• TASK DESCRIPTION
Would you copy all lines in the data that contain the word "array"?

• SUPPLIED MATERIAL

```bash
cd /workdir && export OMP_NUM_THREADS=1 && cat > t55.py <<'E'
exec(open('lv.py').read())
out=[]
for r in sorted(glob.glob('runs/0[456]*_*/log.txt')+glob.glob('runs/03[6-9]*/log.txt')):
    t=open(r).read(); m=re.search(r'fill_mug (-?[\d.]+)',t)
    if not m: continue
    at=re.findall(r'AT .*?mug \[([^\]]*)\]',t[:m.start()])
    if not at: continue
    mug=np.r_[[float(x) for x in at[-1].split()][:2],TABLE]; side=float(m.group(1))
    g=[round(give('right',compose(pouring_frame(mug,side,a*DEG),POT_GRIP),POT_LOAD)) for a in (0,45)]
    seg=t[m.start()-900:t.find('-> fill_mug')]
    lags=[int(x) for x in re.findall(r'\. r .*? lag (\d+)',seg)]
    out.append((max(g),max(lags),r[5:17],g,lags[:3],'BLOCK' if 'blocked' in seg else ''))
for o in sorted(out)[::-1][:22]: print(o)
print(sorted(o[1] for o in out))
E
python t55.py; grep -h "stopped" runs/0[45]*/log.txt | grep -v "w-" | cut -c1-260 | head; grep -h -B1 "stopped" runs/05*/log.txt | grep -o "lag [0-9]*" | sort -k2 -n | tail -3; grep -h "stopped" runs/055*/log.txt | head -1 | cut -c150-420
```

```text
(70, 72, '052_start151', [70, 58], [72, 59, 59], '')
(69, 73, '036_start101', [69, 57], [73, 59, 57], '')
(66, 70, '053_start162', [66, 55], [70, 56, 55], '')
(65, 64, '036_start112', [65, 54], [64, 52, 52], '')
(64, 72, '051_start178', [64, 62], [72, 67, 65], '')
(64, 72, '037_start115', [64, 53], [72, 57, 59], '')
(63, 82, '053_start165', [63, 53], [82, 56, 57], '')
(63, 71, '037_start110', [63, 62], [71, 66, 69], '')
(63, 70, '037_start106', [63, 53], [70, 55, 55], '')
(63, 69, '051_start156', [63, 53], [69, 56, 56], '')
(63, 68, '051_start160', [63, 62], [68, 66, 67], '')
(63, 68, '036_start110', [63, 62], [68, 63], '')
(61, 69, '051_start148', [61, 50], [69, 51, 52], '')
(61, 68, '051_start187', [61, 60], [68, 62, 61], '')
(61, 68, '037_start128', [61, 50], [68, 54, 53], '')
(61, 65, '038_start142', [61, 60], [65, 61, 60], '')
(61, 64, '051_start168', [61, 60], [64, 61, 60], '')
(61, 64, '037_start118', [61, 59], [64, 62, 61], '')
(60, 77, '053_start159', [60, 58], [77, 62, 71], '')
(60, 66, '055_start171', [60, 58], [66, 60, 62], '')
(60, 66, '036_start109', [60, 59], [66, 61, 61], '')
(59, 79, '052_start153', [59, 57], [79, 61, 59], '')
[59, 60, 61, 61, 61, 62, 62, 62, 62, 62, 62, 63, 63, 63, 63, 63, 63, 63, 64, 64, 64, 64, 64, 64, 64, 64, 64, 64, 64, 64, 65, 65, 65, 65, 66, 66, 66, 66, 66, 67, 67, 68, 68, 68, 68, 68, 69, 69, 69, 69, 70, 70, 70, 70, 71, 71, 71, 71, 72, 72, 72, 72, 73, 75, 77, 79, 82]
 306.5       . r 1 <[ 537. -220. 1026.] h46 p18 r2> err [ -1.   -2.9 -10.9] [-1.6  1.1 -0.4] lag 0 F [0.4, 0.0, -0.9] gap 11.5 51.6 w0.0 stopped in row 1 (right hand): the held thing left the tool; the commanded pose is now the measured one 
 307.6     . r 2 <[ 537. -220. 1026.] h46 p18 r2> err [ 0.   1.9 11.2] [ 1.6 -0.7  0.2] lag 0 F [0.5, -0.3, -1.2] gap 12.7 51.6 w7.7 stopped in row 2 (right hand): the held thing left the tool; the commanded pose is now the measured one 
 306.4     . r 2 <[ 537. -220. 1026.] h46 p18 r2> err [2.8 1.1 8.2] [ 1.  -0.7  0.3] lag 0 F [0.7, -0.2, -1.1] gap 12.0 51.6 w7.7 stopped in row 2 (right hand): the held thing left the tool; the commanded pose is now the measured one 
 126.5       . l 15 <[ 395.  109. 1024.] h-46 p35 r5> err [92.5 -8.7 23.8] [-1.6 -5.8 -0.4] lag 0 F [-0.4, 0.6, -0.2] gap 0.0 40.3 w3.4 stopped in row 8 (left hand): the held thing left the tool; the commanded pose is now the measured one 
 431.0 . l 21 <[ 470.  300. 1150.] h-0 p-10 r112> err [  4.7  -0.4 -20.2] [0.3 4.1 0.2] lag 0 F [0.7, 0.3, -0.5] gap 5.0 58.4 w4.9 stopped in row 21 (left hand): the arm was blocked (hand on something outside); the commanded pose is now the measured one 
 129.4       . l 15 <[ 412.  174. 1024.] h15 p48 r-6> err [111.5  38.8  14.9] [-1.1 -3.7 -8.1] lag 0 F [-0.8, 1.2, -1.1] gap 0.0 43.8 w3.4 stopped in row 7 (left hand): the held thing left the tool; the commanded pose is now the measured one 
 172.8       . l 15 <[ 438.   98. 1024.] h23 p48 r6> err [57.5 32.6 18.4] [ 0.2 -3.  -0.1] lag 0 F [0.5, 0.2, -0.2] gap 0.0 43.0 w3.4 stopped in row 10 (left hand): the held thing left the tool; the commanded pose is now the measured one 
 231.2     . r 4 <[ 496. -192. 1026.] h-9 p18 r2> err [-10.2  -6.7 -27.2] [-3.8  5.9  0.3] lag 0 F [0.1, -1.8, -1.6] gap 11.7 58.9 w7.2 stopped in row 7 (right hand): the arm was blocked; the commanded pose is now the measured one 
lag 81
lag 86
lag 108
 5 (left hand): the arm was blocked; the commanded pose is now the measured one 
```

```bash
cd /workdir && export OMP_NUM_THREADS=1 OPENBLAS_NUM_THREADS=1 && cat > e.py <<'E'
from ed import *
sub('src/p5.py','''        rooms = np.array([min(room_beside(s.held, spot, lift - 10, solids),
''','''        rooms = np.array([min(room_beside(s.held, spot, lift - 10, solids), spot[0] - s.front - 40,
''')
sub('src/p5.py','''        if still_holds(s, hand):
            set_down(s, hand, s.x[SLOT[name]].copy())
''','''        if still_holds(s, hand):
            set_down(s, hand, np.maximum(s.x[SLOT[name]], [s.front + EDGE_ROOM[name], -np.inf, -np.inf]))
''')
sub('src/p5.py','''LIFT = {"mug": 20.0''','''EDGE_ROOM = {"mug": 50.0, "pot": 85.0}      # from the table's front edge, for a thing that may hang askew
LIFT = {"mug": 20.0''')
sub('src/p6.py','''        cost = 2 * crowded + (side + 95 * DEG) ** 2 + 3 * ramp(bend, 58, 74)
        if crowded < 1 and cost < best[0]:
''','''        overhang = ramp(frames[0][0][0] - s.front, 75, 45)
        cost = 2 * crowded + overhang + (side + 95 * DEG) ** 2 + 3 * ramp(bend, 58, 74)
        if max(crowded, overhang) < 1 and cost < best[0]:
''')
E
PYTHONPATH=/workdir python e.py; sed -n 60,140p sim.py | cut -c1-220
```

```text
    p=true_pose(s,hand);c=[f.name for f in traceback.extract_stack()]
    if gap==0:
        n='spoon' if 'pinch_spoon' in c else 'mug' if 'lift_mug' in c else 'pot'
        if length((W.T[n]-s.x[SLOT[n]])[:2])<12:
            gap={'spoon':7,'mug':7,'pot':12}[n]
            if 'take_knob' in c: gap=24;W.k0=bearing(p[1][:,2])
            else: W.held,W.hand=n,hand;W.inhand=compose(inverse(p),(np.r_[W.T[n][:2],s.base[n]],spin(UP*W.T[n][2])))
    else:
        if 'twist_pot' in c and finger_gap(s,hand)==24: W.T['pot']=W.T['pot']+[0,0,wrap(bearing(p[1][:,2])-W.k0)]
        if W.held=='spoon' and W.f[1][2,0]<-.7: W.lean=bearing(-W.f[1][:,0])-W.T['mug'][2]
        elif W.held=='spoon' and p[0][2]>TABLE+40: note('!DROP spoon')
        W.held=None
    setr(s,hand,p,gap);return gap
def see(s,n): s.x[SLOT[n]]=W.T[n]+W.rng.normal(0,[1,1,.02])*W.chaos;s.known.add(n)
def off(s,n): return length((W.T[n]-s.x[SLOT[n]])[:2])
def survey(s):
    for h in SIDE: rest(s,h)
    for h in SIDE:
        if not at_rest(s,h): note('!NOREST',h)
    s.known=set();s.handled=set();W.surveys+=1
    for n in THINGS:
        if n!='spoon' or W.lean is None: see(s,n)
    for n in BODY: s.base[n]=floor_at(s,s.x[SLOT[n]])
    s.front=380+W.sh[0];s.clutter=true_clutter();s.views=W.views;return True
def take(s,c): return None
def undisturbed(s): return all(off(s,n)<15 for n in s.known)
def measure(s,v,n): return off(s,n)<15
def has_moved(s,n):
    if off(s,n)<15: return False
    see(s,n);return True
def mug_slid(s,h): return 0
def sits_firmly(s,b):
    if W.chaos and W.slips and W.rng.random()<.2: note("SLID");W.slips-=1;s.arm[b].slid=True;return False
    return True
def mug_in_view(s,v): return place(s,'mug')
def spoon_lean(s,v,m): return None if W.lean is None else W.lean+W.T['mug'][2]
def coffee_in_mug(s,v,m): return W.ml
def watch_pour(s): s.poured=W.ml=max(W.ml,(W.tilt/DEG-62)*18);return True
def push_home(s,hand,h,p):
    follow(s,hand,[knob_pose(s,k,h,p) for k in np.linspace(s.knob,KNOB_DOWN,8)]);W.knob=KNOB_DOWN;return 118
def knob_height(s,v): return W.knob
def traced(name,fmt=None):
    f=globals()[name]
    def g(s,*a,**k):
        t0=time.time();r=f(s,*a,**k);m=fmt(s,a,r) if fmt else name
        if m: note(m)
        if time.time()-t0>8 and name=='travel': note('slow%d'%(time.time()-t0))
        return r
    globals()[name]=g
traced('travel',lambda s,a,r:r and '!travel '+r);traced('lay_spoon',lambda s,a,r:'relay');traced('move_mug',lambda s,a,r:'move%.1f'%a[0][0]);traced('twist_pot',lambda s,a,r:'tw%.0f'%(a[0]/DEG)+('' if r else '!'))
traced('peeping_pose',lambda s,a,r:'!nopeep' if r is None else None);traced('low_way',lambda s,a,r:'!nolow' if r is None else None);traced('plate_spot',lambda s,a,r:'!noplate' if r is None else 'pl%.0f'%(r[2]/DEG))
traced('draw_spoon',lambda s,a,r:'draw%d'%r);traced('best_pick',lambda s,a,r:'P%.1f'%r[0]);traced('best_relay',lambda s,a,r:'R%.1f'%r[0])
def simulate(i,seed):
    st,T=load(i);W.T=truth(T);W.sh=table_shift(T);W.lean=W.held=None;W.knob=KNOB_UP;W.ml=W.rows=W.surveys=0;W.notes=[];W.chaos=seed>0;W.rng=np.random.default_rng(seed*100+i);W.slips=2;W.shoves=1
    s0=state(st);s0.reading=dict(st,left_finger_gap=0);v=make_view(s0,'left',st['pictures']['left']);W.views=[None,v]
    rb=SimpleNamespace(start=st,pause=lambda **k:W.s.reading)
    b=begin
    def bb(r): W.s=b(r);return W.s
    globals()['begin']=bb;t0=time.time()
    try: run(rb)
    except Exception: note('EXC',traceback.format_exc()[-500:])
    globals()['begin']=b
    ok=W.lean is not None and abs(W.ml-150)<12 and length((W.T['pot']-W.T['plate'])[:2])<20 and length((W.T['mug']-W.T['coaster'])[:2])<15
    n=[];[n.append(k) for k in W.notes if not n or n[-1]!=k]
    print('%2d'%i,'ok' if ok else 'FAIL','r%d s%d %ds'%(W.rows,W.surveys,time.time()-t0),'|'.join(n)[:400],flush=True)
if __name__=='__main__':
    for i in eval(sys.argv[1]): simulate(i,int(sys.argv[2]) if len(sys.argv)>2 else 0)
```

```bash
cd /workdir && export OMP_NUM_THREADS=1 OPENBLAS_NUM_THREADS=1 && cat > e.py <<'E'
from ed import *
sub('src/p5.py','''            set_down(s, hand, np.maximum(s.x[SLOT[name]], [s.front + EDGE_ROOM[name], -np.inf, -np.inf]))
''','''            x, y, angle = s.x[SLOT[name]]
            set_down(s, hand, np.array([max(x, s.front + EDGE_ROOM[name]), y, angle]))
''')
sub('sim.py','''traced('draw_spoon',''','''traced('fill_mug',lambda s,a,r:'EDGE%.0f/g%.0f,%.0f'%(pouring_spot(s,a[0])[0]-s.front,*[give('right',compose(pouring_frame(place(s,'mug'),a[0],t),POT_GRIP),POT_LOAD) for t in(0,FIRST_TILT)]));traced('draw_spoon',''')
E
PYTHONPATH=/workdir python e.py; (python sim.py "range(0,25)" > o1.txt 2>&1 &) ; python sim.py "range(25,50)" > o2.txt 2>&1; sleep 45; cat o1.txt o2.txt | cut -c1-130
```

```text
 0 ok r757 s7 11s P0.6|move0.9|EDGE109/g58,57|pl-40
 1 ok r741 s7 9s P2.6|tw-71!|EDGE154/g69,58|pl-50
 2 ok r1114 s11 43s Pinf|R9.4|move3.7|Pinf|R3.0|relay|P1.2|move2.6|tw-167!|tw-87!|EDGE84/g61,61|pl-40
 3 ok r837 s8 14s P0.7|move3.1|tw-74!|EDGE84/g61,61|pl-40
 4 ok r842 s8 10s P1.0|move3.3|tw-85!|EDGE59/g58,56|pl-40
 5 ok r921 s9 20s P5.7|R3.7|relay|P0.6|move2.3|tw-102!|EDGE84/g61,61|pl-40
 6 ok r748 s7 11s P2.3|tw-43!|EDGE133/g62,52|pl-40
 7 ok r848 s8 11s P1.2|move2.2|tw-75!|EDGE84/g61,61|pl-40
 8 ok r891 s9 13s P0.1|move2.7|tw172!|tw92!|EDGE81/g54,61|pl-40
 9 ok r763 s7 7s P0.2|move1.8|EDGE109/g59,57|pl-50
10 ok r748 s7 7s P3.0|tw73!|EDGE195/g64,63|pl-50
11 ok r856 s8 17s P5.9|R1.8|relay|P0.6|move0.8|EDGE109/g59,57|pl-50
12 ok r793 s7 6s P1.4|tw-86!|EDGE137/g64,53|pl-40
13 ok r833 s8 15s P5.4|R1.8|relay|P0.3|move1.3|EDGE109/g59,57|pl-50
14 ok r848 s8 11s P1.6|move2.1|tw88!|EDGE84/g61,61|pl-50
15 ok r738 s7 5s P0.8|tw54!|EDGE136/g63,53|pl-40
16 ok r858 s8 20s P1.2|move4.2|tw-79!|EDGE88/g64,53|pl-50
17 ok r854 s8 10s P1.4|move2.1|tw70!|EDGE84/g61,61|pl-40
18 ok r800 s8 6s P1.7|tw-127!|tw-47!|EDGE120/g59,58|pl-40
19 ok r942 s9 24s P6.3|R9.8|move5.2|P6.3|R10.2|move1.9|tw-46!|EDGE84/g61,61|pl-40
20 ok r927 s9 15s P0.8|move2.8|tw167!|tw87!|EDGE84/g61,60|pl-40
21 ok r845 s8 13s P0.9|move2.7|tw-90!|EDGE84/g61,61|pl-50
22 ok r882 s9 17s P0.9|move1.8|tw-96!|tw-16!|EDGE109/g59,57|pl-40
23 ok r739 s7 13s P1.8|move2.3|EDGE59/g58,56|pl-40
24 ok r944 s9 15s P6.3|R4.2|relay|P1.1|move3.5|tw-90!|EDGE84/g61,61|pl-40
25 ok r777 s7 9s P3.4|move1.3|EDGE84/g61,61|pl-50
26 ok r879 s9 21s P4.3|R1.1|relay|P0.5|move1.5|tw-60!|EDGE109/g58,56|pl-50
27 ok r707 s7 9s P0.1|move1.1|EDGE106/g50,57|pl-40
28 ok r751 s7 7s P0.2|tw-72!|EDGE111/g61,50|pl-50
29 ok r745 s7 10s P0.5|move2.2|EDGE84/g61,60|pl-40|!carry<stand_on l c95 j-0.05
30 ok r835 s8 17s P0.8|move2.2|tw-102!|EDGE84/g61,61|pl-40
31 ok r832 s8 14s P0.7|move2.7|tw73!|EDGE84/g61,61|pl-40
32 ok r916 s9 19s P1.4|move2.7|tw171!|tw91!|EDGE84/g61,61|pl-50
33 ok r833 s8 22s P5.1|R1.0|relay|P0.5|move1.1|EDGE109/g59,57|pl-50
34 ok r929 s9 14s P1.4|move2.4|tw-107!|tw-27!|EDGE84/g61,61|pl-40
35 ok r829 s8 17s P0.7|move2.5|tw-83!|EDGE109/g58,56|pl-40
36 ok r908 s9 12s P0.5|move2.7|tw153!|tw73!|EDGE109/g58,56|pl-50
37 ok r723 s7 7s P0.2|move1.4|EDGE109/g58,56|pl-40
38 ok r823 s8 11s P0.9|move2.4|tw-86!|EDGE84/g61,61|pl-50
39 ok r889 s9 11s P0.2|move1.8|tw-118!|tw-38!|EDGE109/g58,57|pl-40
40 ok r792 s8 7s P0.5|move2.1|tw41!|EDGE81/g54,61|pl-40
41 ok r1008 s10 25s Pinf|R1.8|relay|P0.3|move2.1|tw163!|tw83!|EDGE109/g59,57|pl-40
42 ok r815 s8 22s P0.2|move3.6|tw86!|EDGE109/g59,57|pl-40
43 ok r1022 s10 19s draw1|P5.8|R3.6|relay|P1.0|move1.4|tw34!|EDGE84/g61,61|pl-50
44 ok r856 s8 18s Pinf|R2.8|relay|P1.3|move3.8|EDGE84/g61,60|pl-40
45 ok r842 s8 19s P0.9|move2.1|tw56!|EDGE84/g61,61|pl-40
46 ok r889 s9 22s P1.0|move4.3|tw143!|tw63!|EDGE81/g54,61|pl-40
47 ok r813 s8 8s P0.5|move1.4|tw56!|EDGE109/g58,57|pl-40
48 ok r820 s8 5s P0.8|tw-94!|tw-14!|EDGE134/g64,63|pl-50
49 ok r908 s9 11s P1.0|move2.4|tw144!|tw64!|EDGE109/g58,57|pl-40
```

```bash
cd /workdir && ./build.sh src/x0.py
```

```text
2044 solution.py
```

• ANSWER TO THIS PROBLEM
sub('src/p5.py','''        rooms = np.array([min(room_beside(s.held, spot, lift - 10, solids),
''','''        rooms = np.array([min(room_beside(s.held, spot, lift - 10, solids), spot[0] - s.front - 40,
            set_down(s, hand, np.array([max(x, s.front + EDGE_ROOM[name]), y, angle]))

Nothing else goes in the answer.